L'Observatoire de la mixité sociale, ou le procès de la rénovation urbaine et de la loi SRU

"Faute de thermomètre, on ne peut pas mesurer la mixité sociale". Le comité scientifique de l’Observatoire de la mixité sociale (Omis), qu’a lancé l’association Habitat et humanisme, est dubitatif sur la notion même qu’il est censé étudier. Il a néanmoins présenté le premier rapport de l’Observatoire, le 11 avril, dans un centre géré par l’association, à Paris. Le constat est clair : la mixité sociale est constamment invoquée comme une vertu, mais rarement définie autrement que par les revenus des ménages. Or, "cela laisse de côté plusieurs aspects", explique Christine Lelévrier, professeure d’urbanisme et présidente du comité scientifique de l’Omis. "Le mélange des générations, par exemple, ou la présence d’immigrés". Plus grave, "on confond beaucoup de choses, car vivre à côté n’est pas vivre ensemble, de même que la mixité n’est pas la réduction des inégalités". La seule chose à la portée des chercheurs, c’est de "mesurer les écarts territoriaux" en termes de revenus. Réducteur. 

Selon la professeure, "trois types d’actions ont été menées pour la mixité en France". Premièrement, la rénovation urbaine et la politique de la ville. "Après 30 ans de dispositifs, on ne peut pas dire qu’on a réduit les écarts territoriaux. Sauf là où le marché était de toute façon en passe de le faire". Avec l’Anru, on a même "reconcentré les pauvres là où ils pouvaient se loger". A l’inverse de l’objectif affiché. Pourquoi ? Parce qu’il a été difficile, dans certains quartiers, de construire autre chose que du logement social, les promoteurs ayant du mal à investir ces lieux. Et que les villes avec des populations dans le besoin ont continué de construire du social, pour les loger.

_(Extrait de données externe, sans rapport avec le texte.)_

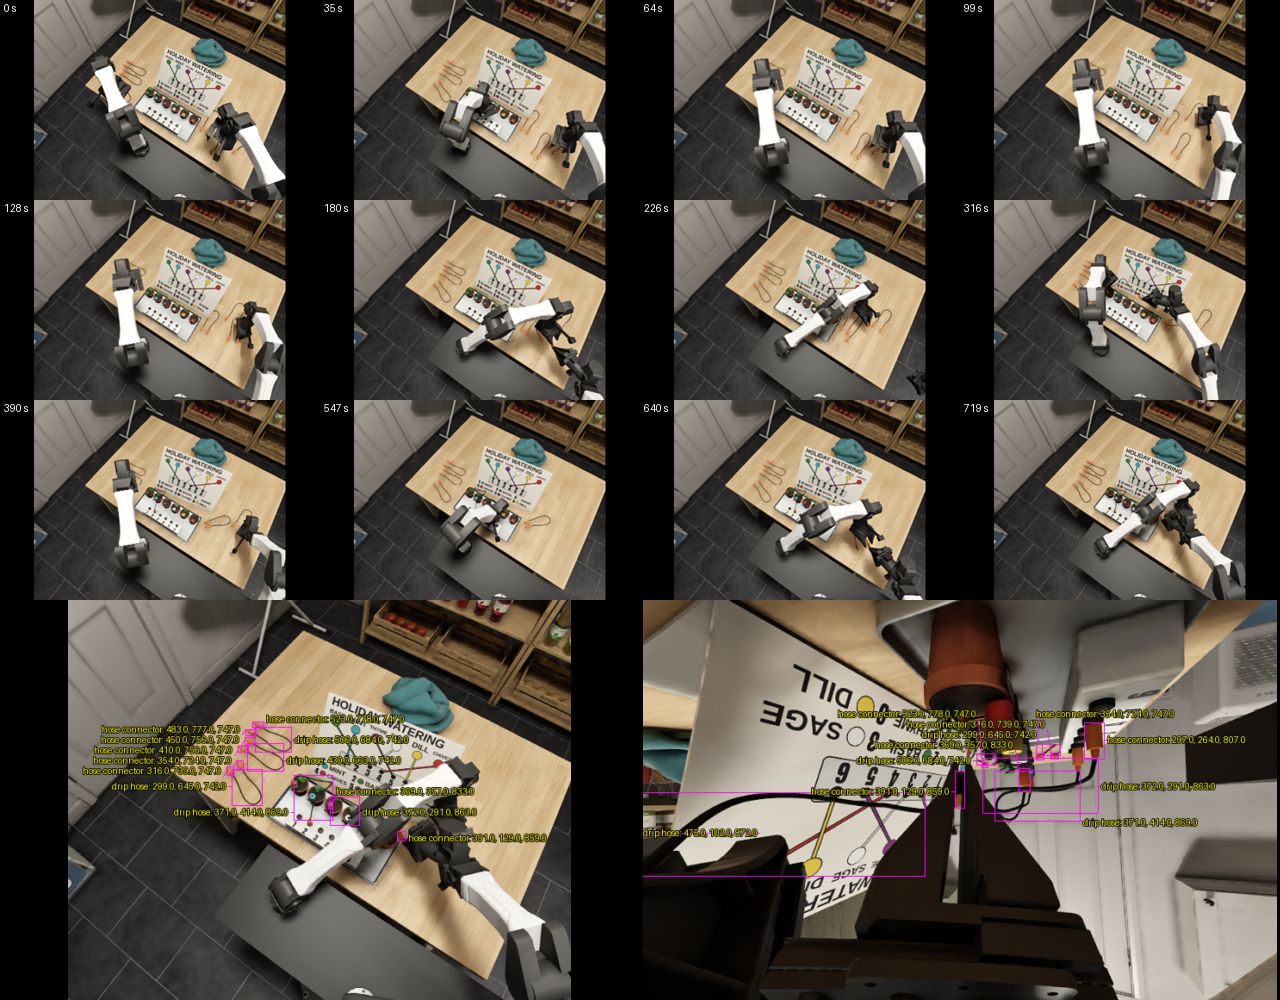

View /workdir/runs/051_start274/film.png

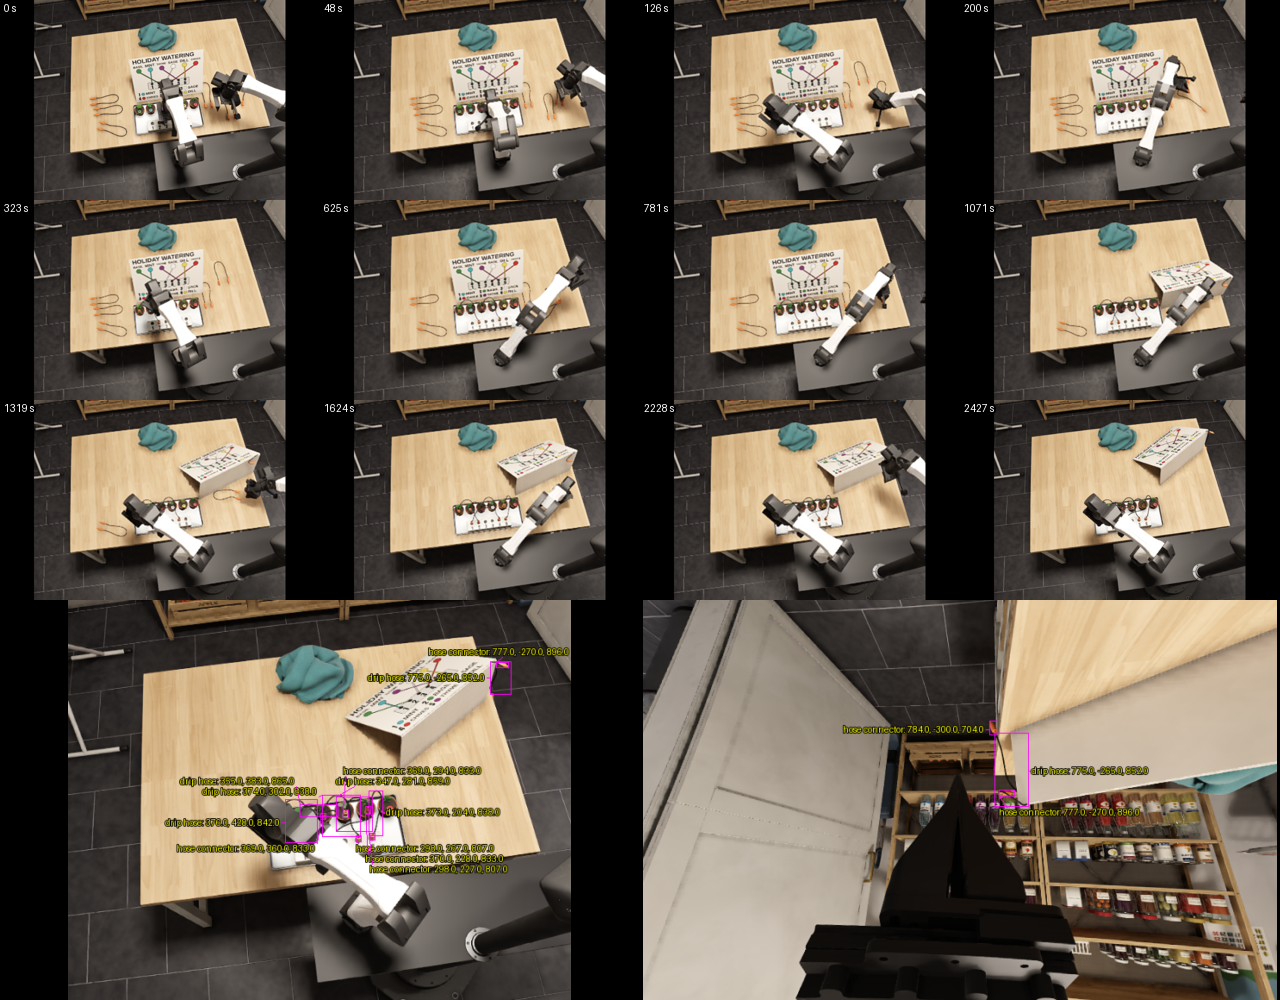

La construction de HLM dépend de la "bonne volonté des maires"

L’autre versant de la rénovation urbaine, c’est l’obligation pour les communes riches de construire des HLM. Et là, "la loi SRU a plutôt bien rempli ses objectifs de mixité… sur le papier". Stéphanie Vermeersch, directrice de recherche au CNRS et membre du comité scientifique, explique que ce dispositif dépend encore trop "de la bonne volonté des maires" puisqu’il leur suffit de construire du logement social "pas très social, type PLS, ou résidences pour personnes âgées", et de ne pas accepter de projets de "logements très sociaux pour les familles (PLAI)". 

Enfin, le troisième type d’actions menées concerne, de manière beaucoup plus récente, "le travail sur l’occupation du parc social". Initié notamment avec la loi "Egalité & citoyenneté", adoptée fin 2016, ce travail pourrait obtenir des résultats intéressants, selon Christine Lelévrier. Le projet de loi Elan (Evolution dans le logement, l’aménagement et le numérique), qui sera discuté prochainement, contient un chapitre visant à développer - et à simplifier - le dispositif permettant un pilotage intercommunal des attributions de logements sociaux. 

D’une manière générale, les experts du comité scientifique en sont convaincus : "il ne faut pas attendre des politiques du logement qu’elles résolvent à elles seules des problèmes qui relèvent de la cohésion sociale".